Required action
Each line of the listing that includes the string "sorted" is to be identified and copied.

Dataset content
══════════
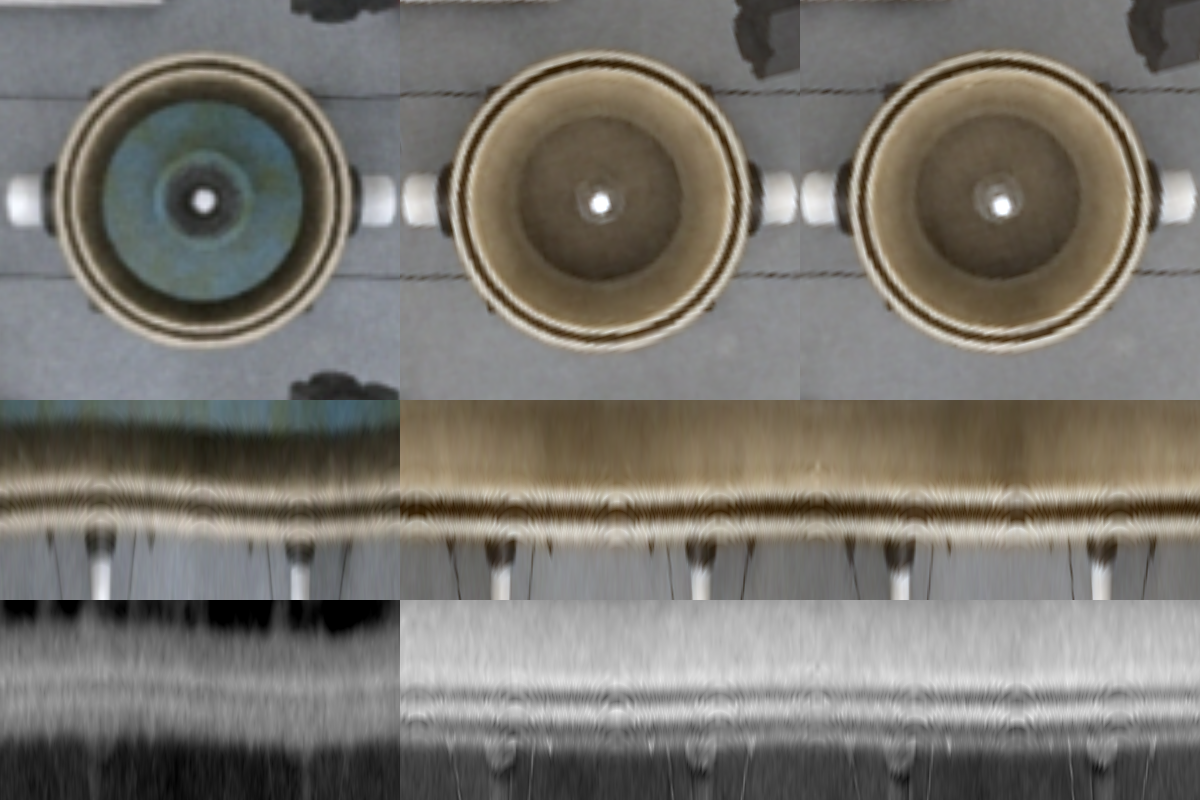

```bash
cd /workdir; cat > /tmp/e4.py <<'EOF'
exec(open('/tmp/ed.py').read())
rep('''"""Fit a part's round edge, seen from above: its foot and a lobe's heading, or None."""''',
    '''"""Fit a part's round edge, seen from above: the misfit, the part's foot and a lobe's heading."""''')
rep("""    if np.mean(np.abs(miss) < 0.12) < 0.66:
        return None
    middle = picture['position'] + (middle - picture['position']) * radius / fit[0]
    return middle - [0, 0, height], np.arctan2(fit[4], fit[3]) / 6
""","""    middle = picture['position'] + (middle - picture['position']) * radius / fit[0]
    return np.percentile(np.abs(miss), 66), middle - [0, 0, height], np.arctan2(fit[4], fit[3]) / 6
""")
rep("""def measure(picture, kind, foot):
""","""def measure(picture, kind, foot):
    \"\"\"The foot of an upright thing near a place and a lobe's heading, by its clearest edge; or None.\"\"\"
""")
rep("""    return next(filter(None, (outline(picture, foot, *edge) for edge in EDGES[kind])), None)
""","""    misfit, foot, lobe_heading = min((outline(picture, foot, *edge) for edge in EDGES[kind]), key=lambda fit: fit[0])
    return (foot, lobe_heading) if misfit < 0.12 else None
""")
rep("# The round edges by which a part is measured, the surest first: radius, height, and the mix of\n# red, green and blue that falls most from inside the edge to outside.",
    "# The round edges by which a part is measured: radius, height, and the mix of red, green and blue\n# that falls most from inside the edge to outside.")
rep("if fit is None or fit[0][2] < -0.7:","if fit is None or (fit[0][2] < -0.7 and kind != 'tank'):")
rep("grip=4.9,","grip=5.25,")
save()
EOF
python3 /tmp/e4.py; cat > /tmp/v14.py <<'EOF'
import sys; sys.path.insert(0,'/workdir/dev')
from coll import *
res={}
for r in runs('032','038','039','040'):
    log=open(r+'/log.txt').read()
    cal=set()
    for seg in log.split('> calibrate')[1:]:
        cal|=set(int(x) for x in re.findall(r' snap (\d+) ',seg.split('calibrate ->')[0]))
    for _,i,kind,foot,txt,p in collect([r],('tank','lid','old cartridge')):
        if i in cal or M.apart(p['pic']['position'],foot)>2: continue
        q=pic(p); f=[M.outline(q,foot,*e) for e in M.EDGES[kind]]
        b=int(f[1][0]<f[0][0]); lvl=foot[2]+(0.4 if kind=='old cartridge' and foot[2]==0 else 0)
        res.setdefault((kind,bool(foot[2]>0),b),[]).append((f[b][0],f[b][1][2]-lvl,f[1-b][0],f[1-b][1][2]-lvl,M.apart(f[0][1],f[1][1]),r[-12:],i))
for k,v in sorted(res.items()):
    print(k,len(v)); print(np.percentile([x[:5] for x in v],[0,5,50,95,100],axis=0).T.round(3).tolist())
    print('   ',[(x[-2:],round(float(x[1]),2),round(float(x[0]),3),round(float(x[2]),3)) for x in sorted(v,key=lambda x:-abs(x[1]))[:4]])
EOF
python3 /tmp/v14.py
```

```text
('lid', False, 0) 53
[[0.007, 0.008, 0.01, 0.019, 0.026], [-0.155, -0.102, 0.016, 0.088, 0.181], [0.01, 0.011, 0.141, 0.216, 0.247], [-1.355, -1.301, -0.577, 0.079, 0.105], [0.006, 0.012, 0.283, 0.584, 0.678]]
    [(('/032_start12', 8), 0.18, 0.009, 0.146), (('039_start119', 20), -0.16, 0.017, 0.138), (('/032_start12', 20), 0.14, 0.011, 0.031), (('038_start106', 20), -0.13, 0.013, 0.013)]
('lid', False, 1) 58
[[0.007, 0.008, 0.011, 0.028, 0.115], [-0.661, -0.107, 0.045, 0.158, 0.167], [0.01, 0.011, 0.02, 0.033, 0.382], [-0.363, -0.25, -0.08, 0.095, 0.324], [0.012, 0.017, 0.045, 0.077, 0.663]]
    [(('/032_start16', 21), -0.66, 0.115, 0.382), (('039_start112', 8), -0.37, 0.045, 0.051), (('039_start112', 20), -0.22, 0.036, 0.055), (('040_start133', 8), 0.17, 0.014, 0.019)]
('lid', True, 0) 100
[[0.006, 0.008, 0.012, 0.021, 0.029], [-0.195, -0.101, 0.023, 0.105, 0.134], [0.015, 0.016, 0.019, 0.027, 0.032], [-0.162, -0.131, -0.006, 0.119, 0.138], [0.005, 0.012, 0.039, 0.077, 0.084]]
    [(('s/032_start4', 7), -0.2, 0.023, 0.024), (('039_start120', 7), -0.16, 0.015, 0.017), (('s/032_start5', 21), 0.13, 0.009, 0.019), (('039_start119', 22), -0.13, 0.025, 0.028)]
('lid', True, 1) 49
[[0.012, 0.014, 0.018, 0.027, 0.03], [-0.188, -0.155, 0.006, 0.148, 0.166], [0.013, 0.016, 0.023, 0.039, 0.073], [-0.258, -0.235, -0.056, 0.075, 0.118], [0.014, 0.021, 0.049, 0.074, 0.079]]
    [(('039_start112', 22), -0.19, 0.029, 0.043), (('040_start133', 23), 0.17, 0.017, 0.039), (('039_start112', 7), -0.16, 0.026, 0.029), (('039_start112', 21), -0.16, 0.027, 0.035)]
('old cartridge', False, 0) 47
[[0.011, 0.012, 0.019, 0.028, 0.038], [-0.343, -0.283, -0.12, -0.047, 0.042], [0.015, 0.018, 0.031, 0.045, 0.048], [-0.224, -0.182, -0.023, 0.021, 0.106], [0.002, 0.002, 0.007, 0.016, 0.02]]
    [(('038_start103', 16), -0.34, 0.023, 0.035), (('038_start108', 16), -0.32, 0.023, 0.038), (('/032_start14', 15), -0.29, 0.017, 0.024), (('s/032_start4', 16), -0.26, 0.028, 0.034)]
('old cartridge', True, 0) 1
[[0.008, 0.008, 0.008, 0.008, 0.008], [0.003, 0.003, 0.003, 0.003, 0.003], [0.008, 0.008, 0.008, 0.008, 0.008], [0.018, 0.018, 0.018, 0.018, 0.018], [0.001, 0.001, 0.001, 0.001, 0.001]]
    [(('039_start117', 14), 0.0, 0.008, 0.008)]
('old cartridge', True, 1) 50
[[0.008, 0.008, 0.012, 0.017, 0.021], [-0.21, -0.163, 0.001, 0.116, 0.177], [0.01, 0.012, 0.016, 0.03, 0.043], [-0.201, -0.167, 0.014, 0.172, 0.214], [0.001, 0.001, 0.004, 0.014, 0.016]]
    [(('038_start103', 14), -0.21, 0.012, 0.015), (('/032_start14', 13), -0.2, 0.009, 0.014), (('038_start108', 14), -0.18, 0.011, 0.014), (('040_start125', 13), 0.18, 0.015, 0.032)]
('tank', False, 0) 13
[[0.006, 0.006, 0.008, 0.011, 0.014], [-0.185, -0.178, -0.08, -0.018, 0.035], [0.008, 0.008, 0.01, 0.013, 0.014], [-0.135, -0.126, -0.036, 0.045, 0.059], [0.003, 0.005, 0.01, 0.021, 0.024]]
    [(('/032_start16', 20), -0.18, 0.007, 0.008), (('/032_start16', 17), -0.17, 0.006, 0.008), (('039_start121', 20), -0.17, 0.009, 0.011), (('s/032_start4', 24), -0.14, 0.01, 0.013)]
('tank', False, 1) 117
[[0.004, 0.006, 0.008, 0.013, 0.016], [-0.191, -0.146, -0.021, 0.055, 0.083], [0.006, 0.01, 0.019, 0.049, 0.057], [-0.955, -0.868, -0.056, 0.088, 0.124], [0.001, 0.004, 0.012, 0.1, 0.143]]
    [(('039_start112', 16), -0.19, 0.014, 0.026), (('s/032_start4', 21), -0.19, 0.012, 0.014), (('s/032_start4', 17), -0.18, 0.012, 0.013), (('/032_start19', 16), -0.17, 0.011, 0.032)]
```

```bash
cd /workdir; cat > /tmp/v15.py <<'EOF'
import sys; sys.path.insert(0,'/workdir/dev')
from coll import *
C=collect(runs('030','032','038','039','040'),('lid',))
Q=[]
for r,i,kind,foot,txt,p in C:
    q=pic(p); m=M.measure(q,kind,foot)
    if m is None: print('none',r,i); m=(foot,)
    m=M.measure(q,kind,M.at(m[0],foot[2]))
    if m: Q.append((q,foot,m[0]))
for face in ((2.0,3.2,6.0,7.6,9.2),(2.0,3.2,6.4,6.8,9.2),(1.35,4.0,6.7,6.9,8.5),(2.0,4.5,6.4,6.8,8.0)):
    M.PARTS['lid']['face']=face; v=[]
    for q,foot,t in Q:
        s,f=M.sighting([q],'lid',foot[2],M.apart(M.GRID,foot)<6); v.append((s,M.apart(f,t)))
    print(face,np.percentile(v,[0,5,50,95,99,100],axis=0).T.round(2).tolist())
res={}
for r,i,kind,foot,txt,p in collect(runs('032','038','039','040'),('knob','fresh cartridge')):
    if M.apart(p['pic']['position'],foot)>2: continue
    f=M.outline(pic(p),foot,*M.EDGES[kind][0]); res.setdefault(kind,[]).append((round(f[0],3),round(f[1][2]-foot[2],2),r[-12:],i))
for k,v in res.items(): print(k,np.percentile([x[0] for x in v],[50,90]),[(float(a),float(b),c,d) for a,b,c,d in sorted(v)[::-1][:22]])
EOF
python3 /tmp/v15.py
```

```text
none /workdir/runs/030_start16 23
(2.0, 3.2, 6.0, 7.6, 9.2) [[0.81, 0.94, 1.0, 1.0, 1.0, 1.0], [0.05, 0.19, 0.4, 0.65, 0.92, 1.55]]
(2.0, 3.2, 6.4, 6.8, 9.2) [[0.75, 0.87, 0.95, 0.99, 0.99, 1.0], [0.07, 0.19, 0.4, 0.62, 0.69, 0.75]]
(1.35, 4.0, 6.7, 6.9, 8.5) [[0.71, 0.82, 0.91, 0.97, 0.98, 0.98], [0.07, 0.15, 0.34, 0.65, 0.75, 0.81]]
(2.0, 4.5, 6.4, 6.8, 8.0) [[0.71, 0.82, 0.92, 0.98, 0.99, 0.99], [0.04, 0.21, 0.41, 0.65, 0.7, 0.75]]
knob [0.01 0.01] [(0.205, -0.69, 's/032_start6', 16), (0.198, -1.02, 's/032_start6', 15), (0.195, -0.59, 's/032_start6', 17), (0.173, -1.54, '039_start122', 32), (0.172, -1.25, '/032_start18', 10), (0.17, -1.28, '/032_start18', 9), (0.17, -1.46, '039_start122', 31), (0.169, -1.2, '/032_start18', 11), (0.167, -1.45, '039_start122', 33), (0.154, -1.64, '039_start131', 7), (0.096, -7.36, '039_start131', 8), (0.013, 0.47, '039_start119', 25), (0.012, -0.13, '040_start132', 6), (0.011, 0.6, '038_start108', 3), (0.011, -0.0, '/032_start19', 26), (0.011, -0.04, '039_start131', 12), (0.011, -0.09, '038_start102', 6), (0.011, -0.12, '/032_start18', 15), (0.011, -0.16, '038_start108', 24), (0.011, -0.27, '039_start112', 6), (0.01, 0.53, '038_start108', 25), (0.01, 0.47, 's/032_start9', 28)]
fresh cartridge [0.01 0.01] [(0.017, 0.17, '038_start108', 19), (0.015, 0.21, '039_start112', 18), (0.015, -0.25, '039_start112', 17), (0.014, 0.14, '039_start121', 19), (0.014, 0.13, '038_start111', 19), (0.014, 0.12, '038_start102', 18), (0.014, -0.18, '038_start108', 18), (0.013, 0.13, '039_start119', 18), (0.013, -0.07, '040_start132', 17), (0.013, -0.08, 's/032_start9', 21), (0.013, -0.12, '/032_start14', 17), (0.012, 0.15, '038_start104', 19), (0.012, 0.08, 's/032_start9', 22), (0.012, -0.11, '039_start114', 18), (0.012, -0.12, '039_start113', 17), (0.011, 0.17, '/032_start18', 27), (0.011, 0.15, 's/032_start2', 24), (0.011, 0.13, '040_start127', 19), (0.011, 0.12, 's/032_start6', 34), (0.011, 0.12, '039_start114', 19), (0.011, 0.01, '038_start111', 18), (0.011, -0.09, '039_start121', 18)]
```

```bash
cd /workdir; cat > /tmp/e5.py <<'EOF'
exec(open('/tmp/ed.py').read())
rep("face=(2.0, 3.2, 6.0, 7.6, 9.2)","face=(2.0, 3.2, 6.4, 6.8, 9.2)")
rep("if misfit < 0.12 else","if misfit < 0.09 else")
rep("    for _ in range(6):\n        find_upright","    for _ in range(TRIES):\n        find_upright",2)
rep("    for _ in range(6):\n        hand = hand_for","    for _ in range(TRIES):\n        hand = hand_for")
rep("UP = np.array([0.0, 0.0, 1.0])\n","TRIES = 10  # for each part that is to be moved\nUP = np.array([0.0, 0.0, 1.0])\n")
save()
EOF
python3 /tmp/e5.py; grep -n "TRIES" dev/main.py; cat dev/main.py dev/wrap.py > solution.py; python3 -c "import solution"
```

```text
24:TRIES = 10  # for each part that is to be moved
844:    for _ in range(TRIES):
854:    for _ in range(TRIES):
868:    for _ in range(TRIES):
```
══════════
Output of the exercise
for k,v in sorted(res.items()):
    print('   ',[(x[-2:],round(float(x[1]),2),round(float(x[0]),3),round(float(x[2]),3)) for x in sorted(v,key=lambda x:-abs(x[1]))[:4]])
for k,v in res.items(): print(k,np.percentile([x[0] for x in v],[50,90]),[(float(a),float(b),c,d) for a,b,c,d in sorted(v)[::-1][:22]])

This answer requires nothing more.